Self-calibration of lensless holographic endoscope using programmable guide stars.

Coherent fiber bundle (CFB)-based endoscopes enable optical keyhole access in applications such as biophotonics. In conjunction with objective lenses, CFBs allow imaging of intensity patterns. In contrast, digital optical phase conjugation enables lensless holographic endoscopes for the generation of pixelation-free arbitrary light patterns. For real-world applications, however, this requires a non-invasive in situ calibration of the complex optical transfer function of the CFB with only single-sided access. We show that after an initial calibration in a forward direction, a differential phase measurement of the back-reflected light allows for tracking and compensating of bending-induced phase distortions. Furthermore, we present a novel in situ calibration procedure based on a programmable guide star, which requires access to only one side of the fiber.

Transmission of Multiple Signals through an Optical Fiber Using Wavefront Shaping.

The transmission of multiple independent optical signals through a multimode fiber is accomplished using wavefront shaping in order to compensate for the light distortion during the propagation within the fiber. Our methodology is based on digital optical phase conjugation employing only a single spatial light modulator, where the optical wavefront is individually modulated at different regions of the modulator, one region per light signal. Digital optical phase conjugation approaches are considered to be faster than other wavefront shaping approaches, where (for example) a complete determination of the wave propagation behavior of the fiber is performed. In contrast, the presented approach is time-efficient since it only requires one calibration per light signal. The proposed method is potentially appropriate for spatial division multiplexing in communications engineering. Further application fields are endoscopic light delivery in biophotonics, especially in optogenetics, where single cells in biological tissue have to be selectively illuminated with high spatial and temporal resolution.

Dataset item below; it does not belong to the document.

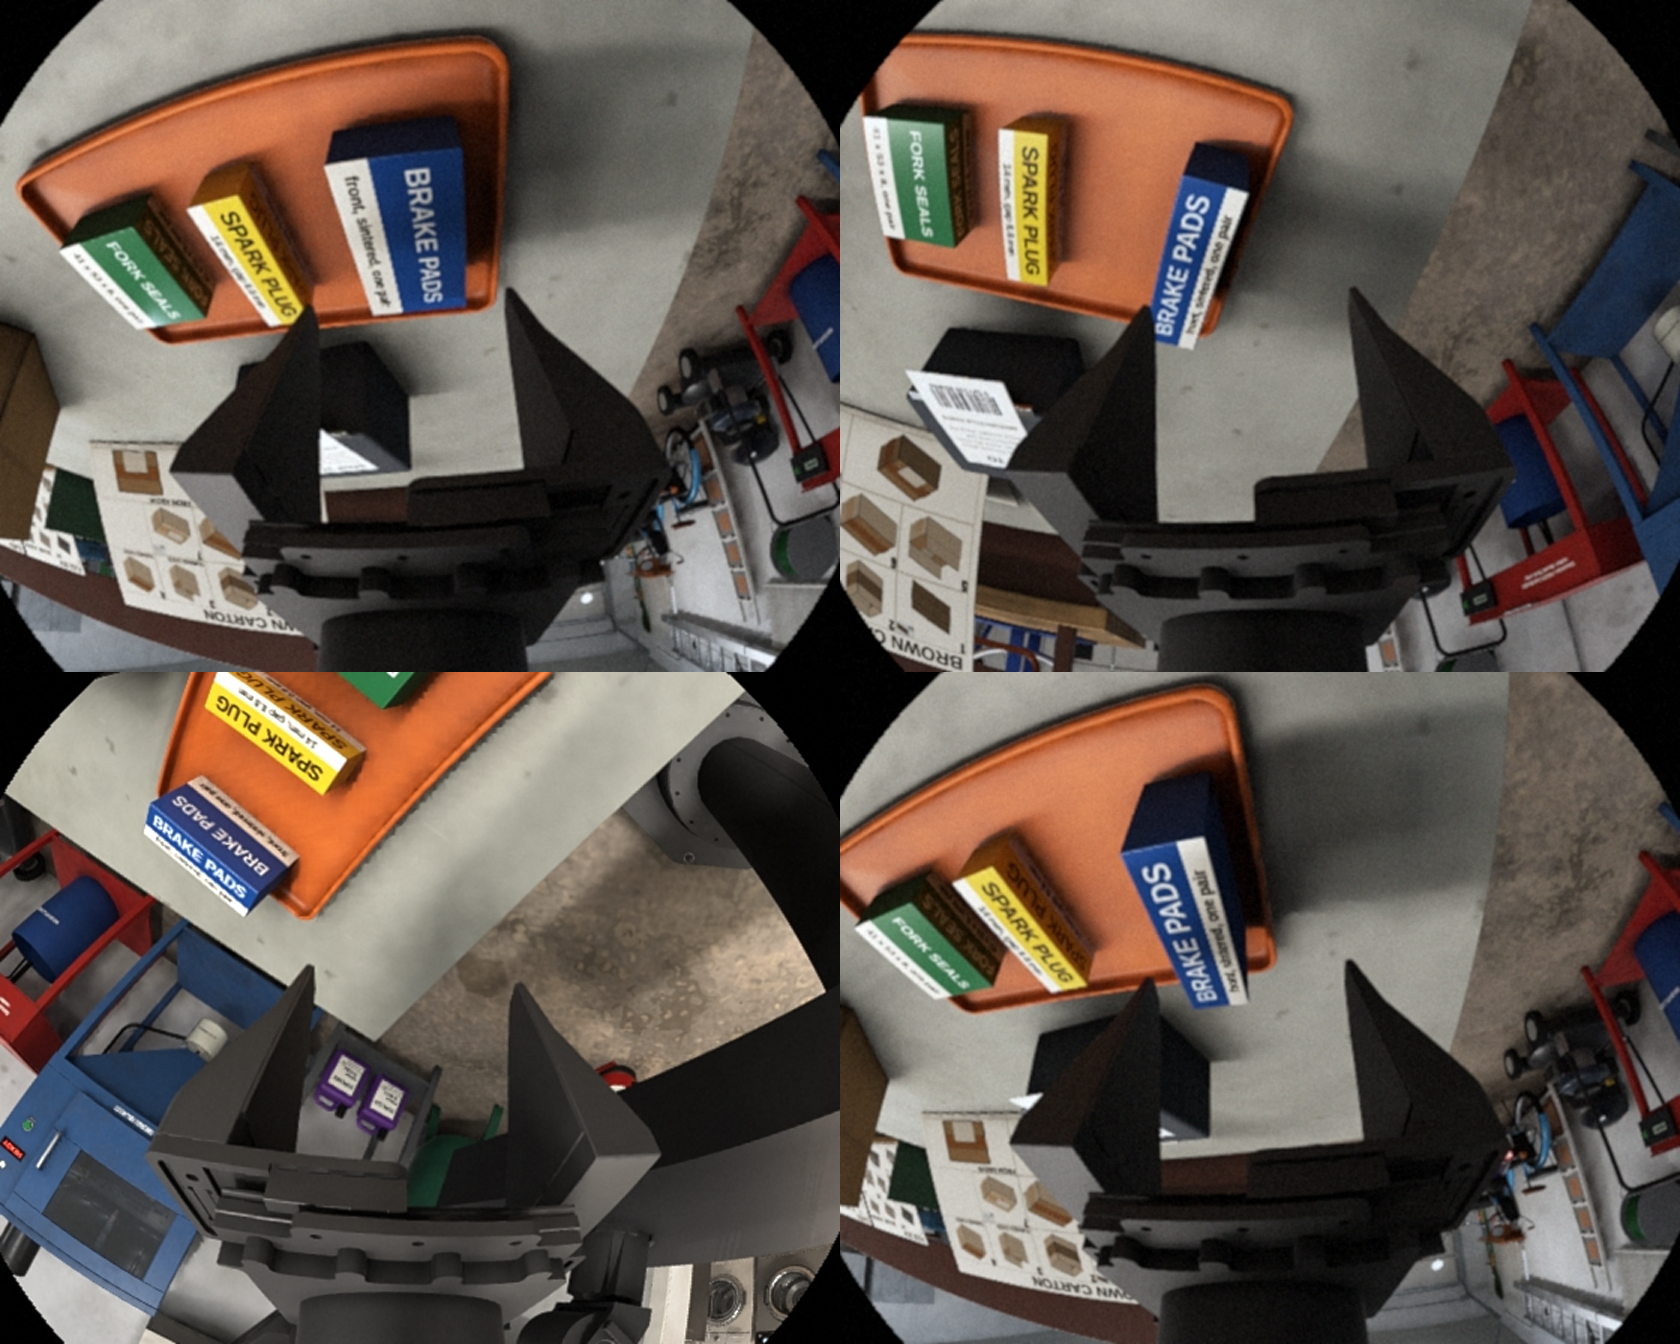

Wavefront shaping for imaging-based flow velocity measurements through distortions using a Fresnel guide star.

Imaging-based flow measurement techniques, like particle image velocimetry (PIV), are vulnerable to time-varying distortions like refractive index inhomogeneities or fluctuating phase boundaries. Such distortions strongly increase the velocity error, as the position assignment of the tracer particles and the decrease of image contrast exhibit significant uncertainties. We demonstrate that wavefront shaping based on spatially distributed guide stars has the potential to significantly reduce the measurement uncertainty. Proof of concept experiments show an improvement by more than one order of magnitude. Possible applications for the wavefront shaping PIV range from measurements in jets and film flows to biomedical applications.